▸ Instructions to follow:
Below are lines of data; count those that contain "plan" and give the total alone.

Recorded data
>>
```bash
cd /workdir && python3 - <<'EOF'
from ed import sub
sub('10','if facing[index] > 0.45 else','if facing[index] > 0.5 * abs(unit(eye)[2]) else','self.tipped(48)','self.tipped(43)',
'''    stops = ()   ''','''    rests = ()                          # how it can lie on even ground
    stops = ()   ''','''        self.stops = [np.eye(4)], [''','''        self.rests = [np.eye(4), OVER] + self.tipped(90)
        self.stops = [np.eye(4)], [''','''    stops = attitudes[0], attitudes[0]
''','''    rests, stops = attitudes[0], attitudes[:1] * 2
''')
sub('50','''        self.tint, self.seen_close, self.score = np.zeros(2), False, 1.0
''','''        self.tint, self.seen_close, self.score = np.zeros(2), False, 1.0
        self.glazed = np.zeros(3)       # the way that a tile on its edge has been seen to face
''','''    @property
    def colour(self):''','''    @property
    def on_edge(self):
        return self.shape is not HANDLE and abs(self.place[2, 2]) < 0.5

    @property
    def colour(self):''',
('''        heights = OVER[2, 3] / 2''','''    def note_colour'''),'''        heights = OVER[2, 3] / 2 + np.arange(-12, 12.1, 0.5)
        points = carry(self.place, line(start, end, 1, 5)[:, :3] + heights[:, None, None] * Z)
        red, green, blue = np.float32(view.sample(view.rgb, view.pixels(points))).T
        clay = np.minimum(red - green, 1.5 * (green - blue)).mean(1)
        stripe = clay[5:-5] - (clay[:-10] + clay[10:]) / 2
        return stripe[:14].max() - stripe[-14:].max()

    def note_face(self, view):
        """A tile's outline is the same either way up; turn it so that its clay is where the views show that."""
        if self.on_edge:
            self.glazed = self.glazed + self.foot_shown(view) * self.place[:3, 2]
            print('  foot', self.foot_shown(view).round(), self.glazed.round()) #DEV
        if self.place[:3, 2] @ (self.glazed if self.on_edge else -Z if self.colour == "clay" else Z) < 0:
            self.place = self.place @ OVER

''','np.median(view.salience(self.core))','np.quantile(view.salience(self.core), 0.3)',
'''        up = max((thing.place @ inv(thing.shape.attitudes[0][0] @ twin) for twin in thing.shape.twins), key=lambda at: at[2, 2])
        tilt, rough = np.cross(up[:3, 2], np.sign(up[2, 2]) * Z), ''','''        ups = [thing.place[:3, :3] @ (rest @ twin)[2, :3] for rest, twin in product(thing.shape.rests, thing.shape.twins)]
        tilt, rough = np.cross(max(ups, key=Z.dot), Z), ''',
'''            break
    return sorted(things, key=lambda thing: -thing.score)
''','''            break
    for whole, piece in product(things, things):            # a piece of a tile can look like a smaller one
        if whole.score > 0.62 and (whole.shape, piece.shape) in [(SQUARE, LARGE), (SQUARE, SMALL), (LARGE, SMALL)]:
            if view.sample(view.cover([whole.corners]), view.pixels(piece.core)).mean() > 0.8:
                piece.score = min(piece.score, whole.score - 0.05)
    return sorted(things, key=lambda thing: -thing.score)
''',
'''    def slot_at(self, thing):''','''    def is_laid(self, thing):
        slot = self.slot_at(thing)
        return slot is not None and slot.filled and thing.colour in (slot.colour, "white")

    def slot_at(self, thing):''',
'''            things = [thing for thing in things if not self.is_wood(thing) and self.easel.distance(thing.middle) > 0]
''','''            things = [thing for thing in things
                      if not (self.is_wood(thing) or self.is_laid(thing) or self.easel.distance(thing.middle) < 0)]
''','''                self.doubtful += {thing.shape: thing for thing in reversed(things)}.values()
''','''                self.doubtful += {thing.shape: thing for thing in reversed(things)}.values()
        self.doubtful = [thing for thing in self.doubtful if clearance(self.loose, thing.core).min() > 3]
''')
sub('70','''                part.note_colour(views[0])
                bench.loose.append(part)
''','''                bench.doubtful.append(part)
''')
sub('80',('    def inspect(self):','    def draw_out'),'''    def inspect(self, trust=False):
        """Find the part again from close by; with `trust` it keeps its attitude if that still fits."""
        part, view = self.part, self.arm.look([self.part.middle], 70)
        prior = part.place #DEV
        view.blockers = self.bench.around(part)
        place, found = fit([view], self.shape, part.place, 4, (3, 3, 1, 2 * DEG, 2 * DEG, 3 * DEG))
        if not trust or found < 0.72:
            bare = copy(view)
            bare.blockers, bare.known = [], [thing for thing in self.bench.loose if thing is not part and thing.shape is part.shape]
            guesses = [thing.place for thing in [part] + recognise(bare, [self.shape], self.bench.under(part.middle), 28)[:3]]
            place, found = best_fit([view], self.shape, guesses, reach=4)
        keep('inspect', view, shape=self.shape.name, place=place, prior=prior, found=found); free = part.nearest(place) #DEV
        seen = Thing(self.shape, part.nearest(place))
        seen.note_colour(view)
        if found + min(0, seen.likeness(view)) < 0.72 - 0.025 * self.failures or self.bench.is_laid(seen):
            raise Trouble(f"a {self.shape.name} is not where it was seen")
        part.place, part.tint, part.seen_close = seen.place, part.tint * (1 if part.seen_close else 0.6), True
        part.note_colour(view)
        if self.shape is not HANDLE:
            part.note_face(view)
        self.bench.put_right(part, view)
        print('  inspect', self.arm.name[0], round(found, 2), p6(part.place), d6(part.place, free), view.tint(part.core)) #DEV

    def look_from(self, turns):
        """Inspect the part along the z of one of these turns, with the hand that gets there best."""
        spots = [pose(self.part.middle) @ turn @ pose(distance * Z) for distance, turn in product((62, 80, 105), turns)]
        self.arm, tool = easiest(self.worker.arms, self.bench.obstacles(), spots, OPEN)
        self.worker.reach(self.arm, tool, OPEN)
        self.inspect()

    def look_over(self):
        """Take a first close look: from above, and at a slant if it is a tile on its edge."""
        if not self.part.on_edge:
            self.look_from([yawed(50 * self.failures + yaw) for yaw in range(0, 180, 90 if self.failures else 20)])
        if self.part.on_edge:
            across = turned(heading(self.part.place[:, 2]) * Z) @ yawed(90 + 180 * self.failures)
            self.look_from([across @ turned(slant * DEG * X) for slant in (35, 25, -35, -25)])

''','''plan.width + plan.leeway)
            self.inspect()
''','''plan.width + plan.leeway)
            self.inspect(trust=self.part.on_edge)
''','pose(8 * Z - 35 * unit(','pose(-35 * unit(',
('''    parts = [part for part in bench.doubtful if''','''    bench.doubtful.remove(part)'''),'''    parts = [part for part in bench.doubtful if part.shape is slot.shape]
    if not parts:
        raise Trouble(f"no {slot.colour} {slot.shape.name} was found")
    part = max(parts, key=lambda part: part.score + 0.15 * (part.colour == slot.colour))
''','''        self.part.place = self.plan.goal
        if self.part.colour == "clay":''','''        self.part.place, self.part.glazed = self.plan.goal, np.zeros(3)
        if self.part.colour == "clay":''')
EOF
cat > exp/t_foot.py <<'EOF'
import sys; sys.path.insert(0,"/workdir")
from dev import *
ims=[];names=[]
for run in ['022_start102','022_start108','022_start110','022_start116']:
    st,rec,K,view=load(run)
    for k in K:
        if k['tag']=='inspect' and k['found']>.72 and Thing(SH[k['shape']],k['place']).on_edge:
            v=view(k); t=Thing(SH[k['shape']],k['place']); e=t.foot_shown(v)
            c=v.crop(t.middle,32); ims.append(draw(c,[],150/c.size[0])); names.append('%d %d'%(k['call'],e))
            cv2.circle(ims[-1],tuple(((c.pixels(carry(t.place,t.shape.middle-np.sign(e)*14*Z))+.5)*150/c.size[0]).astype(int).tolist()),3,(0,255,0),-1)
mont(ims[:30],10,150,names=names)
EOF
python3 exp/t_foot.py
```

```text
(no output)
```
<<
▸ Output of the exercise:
4